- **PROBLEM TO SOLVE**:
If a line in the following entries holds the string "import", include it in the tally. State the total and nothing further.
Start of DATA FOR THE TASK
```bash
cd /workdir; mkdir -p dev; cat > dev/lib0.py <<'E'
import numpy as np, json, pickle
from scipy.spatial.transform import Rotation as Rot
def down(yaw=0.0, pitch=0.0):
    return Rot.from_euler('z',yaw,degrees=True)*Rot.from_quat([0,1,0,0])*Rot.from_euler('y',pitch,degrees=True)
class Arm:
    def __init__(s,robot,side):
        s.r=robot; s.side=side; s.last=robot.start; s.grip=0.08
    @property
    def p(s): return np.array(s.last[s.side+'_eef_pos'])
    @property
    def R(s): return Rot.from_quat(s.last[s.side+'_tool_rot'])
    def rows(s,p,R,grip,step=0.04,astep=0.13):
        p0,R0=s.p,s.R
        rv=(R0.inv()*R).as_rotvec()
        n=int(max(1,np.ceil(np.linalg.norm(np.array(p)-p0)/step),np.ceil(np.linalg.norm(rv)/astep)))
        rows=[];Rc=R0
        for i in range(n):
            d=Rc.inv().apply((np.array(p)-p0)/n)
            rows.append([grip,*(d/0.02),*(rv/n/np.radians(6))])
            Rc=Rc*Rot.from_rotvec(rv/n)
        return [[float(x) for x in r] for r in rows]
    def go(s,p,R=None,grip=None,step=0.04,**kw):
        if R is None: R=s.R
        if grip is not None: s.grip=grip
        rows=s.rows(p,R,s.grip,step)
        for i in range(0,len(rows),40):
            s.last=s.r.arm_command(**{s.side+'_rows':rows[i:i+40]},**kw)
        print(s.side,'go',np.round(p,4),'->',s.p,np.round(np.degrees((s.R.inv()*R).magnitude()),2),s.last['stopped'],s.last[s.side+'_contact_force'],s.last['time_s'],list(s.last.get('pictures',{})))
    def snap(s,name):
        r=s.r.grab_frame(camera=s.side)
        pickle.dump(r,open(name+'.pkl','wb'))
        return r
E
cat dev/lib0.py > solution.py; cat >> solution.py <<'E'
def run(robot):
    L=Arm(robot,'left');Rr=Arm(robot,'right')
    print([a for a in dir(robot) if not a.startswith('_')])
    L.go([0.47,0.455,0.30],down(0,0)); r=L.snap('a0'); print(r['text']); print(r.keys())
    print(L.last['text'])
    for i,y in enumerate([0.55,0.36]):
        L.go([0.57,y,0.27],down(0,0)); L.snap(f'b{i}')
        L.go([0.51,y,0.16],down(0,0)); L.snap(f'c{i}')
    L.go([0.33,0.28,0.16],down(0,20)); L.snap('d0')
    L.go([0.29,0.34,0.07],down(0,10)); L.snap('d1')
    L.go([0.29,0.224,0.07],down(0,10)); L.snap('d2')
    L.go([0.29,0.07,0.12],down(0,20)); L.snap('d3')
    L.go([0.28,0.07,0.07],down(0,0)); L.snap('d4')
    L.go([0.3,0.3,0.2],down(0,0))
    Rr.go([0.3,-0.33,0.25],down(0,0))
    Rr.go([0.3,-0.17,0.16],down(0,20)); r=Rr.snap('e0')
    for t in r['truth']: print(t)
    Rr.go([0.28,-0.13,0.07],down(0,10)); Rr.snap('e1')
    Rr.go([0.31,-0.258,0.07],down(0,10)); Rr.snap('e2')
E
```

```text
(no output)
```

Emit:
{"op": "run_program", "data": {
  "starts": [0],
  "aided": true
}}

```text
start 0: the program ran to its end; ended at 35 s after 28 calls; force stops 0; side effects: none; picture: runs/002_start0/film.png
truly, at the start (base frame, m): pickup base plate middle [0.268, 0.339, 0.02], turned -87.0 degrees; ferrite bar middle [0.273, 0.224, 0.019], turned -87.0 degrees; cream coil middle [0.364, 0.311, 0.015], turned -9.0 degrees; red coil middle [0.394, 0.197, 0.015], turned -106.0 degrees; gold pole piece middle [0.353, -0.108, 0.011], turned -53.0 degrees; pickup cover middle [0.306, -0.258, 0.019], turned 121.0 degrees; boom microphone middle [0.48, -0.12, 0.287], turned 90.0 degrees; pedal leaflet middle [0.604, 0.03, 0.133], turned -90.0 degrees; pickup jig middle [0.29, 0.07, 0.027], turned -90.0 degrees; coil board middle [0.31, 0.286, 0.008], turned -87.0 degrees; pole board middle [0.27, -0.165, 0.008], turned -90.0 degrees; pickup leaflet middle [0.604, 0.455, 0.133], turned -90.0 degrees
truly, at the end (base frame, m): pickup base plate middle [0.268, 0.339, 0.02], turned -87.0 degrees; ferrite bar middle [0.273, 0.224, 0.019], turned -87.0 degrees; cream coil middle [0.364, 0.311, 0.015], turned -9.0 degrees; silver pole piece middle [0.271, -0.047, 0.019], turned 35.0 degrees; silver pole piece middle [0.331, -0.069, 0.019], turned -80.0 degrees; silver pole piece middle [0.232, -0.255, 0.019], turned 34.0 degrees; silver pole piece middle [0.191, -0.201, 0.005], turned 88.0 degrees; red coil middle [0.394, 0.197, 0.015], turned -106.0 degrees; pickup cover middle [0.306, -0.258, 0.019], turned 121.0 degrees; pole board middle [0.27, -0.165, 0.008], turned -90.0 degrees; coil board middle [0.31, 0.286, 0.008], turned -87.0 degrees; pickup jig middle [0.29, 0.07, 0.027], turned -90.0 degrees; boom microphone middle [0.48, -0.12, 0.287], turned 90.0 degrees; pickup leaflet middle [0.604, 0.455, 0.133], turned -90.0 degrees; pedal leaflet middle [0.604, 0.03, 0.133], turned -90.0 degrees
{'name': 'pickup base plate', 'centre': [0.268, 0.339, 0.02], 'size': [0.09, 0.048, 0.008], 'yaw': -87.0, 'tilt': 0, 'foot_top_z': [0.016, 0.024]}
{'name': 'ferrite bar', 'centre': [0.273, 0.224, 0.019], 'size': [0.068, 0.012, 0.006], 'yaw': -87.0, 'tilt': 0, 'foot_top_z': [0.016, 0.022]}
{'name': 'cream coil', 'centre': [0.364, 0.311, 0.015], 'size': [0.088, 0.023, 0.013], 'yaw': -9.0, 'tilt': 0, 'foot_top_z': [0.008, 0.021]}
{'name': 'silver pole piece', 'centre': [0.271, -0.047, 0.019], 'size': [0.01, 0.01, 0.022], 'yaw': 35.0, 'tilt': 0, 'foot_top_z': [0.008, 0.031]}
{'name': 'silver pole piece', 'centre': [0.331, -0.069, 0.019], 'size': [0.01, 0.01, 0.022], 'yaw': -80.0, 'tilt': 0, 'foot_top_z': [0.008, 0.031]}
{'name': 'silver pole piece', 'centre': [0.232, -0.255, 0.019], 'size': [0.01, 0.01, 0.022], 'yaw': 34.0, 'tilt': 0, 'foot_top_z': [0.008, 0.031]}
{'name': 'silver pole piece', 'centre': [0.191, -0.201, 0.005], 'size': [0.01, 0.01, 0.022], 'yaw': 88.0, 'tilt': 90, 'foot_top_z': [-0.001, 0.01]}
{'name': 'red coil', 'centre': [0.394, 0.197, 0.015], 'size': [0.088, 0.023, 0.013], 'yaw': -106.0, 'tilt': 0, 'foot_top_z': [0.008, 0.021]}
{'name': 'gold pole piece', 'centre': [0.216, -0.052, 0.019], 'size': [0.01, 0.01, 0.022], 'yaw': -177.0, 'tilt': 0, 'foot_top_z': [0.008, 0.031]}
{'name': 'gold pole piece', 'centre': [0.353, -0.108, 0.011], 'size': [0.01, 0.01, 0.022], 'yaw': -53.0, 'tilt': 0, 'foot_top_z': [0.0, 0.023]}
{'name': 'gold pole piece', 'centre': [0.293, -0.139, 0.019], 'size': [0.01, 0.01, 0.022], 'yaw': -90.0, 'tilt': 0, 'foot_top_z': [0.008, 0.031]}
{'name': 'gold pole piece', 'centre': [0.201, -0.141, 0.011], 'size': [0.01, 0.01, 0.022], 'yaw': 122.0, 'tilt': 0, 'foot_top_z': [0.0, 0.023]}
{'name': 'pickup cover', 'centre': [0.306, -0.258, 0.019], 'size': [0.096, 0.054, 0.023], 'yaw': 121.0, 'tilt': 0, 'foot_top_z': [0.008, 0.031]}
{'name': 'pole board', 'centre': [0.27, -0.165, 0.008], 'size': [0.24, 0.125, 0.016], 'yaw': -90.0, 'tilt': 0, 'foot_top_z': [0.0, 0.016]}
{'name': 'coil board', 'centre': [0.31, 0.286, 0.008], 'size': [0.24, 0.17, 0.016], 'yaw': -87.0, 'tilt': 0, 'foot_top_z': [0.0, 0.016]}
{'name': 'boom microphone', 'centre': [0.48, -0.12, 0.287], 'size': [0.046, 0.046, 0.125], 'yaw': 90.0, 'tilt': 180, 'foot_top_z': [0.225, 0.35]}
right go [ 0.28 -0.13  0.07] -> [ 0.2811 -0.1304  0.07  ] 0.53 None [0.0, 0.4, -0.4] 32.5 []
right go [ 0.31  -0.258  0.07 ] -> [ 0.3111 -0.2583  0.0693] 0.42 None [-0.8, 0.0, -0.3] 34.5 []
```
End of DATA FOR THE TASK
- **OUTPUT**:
2